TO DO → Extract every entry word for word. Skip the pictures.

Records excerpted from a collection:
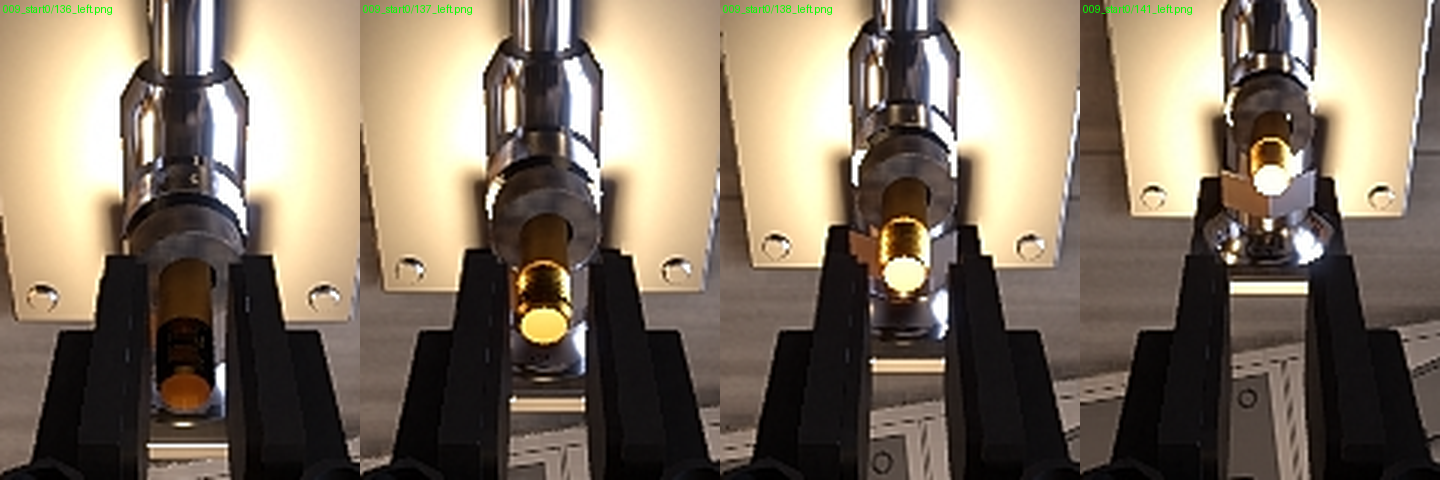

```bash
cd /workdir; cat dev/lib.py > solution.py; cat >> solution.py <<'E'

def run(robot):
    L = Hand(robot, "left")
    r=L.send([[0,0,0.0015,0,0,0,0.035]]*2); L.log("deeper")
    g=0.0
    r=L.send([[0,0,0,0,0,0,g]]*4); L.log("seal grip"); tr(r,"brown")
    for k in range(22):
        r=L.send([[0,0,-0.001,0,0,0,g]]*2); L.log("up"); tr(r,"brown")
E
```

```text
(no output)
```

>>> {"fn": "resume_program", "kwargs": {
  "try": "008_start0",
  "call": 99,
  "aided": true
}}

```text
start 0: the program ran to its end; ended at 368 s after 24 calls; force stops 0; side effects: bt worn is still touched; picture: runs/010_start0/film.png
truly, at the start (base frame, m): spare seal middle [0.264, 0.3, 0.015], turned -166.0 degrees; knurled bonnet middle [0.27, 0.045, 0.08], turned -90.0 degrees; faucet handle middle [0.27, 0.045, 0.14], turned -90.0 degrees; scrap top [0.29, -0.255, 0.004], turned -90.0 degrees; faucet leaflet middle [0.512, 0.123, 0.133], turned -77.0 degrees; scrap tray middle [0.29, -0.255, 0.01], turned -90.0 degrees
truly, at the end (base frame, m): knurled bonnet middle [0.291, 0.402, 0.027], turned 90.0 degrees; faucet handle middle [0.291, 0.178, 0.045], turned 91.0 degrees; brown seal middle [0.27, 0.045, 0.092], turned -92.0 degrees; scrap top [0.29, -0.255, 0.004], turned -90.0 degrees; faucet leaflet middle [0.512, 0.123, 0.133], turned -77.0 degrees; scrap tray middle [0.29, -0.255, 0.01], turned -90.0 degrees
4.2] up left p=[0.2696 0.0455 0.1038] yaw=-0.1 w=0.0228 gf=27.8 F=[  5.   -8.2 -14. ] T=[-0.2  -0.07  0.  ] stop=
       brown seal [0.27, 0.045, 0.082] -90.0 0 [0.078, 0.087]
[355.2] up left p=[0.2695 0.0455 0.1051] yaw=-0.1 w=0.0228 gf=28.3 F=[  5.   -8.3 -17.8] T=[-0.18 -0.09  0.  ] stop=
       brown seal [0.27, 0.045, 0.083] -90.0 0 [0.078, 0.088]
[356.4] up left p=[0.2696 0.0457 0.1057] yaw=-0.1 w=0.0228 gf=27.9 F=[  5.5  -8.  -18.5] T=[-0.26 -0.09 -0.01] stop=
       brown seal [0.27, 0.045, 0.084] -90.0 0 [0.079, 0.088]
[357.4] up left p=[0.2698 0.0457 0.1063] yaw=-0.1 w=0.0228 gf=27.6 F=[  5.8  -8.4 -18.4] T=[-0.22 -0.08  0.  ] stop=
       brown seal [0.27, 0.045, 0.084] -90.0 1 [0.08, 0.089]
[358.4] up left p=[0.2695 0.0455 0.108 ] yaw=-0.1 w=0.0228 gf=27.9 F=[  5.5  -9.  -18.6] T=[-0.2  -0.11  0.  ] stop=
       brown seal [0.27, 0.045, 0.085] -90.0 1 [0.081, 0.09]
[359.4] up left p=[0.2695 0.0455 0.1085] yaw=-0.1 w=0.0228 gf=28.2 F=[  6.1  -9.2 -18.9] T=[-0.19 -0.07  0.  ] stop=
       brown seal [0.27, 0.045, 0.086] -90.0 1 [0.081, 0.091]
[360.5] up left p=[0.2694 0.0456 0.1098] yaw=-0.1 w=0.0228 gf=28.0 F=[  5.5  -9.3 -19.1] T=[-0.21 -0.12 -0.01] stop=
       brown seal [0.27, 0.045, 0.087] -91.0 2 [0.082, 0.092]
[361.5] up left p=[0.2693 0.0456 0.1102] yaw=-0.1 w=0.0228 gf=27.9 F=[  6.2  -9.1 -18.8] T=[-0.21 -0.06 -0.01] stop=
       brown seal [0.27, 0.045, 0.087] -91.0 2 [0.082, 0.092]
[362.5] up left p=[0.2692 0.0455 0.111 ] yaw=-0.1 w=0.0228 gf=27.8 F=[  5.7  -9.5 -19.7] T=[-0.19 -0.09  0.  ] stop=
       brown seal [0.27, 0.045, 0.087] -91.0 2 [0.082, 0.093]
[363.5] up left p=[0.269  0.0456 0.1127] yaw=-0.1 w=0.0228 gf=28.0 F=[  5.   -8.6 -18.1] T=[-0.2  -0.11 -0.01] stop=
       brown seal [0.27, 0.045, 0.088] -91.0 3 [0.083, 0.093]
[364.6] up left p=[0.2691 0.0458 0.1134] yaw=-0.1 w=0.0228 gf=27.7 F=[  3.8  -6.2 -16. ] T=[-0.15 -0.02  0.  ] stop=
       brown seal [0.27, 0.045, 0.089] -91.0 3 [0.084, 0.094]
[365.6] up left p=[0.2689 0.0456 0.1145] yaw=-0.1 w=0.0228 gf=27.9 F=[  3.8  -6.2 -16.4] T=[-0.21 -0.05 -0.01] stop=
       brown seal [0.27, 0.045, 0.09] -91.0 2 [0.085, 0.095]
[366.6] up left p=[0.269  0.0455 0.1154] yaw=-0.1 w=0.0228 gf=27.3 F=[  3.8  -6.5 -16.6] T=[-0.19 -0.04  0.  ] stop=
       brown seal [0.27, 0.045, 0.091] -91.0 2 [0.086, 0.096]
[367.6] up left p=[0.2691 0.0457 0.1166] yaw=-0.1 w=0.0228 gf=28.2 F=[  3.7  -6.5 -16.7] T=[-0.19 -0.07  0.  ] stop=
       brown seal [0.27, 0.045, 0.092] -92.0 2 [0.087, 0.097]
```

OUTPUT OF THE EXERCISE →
```bash
cd /workdir; cat dev/lib.py > solution.py; cat >> solution.py <<'E'

def run(robot):
    L = Hand(robot, "left")
    r=L.send([[0,0,0.0015,0,0,0,0.035]]*2); L.log("deeper")
    g=0.0
    r=L.send([[0,0,0,0,0,0,g]]*4); L.log("seal grip"); tr(r,"brown")
    for k in range(22):
        r=L.send([[0,0,-0.001,0,0,0,g]]*2); L.log("up"); tr(r,"brown")
E
```

```text
(no output)
```

>>> {"fn": "resume_program", "kwargs": {
  "try": "008_start0",
  "call": 99,
  "aided": true
}}

```text
start 0: the program ran to its end; ended at 368 s after 24 calls; force stops 0; side effects: bt worn is still touched; picture: runs/010_start0/film.png
truly, at the start (base frame, m): spare seal middle [0.264, 0.3, 0.015], turned -166.0 degrees; knurled bonnet middle [0.27, 0.045, 0.08], turned -90.0 degrees; faucet handle middle [0.27, 0.045, 0.14], turned -90.0 degrees; scrap top [0.29, -0.255, 0.004], turned -90.0 degrees; faucet leaflet middle [0.512, 0.123, 0.133], turned -77.0 degrees; scrap tray middle [0.29, -0.255, 0.01], turned -90.0 degrees
truly, at the end (base frame, m): knurled bonnet middle [0.291, 0.402, 0.027], turned 90.0 degrees; faucet handle middle [0.291, 0.178, 0.045], turned 91.0 degrees; brown seal middle [0.27, 0.045, 0.092], turned -92.0 degrees; scrap top [0.29, -0.255, 0.004], turned -90.0 degrees; faucet leaflet middle [0.512, 0.123, 0.133], turned -77.0 degrees; scrap tray middle [0.29, -0.255, 0.01], turned -90.0 degrees
4.2] up left p=[0.2696 0.0455 0.1038] yaw=-0.1 w=0.0228 gf=27.8 F=[  5.   -8.2 -14. ] T=[-0.2  -0.07  0.  ] stop=
       brown seal [0.27, 0.045, 0.082] -90.0 0 [0.078, 0.087]
[355.2] up left p=[0.2695 0.0455 0.1051] yaw=-0.1 w=0.0228 gf=28.3 F=[  5.   -8.3 -17.8] T=[-0.18 -0.09  0.  ] stop=
       brown seal [0.27, 0.045, 0.083] -90.0 0 [0.078, 0.088]
[356.4] up left p=[0.2696 0.0457 0.1057] yaw=-0.1 w=0.0228 gf=27.9 F=[  5.5  -8.  -18.5] T=[-0.26 -0.09 -0.01] stop=
       brown seal [0.27, 0.045, 0.084] -90.0 0 [0.079, 0.088]
[357.4] up left p=[0.2698 0.0457 0.1063] yaw=-0.1 w=0.0228 gf=27.6 F=[  5.8  -8.4 -18.4] T=[-0.22 -0.08  0.  ] stop=
       brown seal [0.27, 0.045, 0.084] -90.0 1 [0.08, 0.089]
[358.4] up left p=[0.2695 0.0455 0.108 ] yaw=-0.1 w=0.0228 gf=27.9 F=[  5.5  -9.  -18.6] T=[-0.2  -0.11  0.  ] stop=
       brown seal [0.27, 0.045, 0.085] -90.0 1 [0.081, 0.09]
[359.4] up left p=[0.2695 0.0455 0.1085] yaw=-0.1 w=0.0228 gf=28.2 F=[  6.1  -9.2 -18.9] T=[-0.19 -0.07  0.  ] stop=
       brown seal [0.27, 0.045, 0.086] -90.0 1 [0.081, 0.091]
[360.5] up left p=[0.2694 0.0456 0.1098] yaw=-0.1 w=0.0228 gf=28.0 F=[  5.5  -9.3 -19.1] T=[-0.21 -0.12 -0.01] stop=
       brown seal [0.27, 0.045, 0.087] -91.0 2 [0.082, 0.092]
[361.5] up left p=[0.2693 0.0456 0.1102] yaw=-0.1 w=0.0228 gf=27.9 F=[  6.2  -9.1 -18.8] T=[-0.21 -0.06 -0.01] stop=
       brown seal [0.27, 0.045, 0.087] -91.0 2 [0.082, 0.092]
[362.5] up left p=[0.2692 0.0455 0.111 ] yaw=-0.1 w=0.0228 gf=27.8 F=[  5.7  -9.5 -19.7] T=[-0.19 -0.09  0.  ] stop=
       brown seal [0.27, 0.045, 0.087] -91.0 2 [0.082, 0.093]
[363.5] up left p=[0.269  0.0456 0.1127] yaw=-0.1 w=0.0228 gf=28.0 F=[  5.   -8.6 -18.1] T=[-0.2  -0.11 -0.01] stop=
       brown seal [0.27, 0.045, 0.088] -91.0 3 [0.083, 0.093]
[364.6] up left p=[0.2691 0.0458 0.1134] yaw=-0.1 w=0.0228 gf=27.7 F=[  3.8  -6.2 -16. ] T=[-0.15 -0.02  0.  ] stop=
       brown seal [0.27, 0.045, 0.089] -91.0 3 [0.084, 0.094]
[365.6] up left p=[0.2689 0.0456 0.1145] yaw=-0.1 w=0.0228 gf=27.9 F=[  3.8  -6.2 -16.4] T=[-0.21 -0.05 -0.01] stop=
       brown seal [0.27, 0.045, 0.09] -91.0 2 [0.085, 0.095]
[366.6] up left p=[0.269  0.0455 0.1154] yaw=-0.1 w=0.0228 gf=27.3 F=[  3.8  -6.5 -16.6] T=[-0.19 -0.04  0.  ] stop=
       brown seal [0.27, 0.045, 0.091] -91.0 2 [0.086, 0.096]
[367.6] up left p=[0.2691 0.0457 0.1166] yaw=-0.1 w=0.0228 gf=28.2 F=[  3.7  -6.5 -16.7] T=[-0.19 -0.07  0.  ] stop=
       brown seal [0.27, 0.045, 0.092] -92.0 2 [0.087, 0.097]
```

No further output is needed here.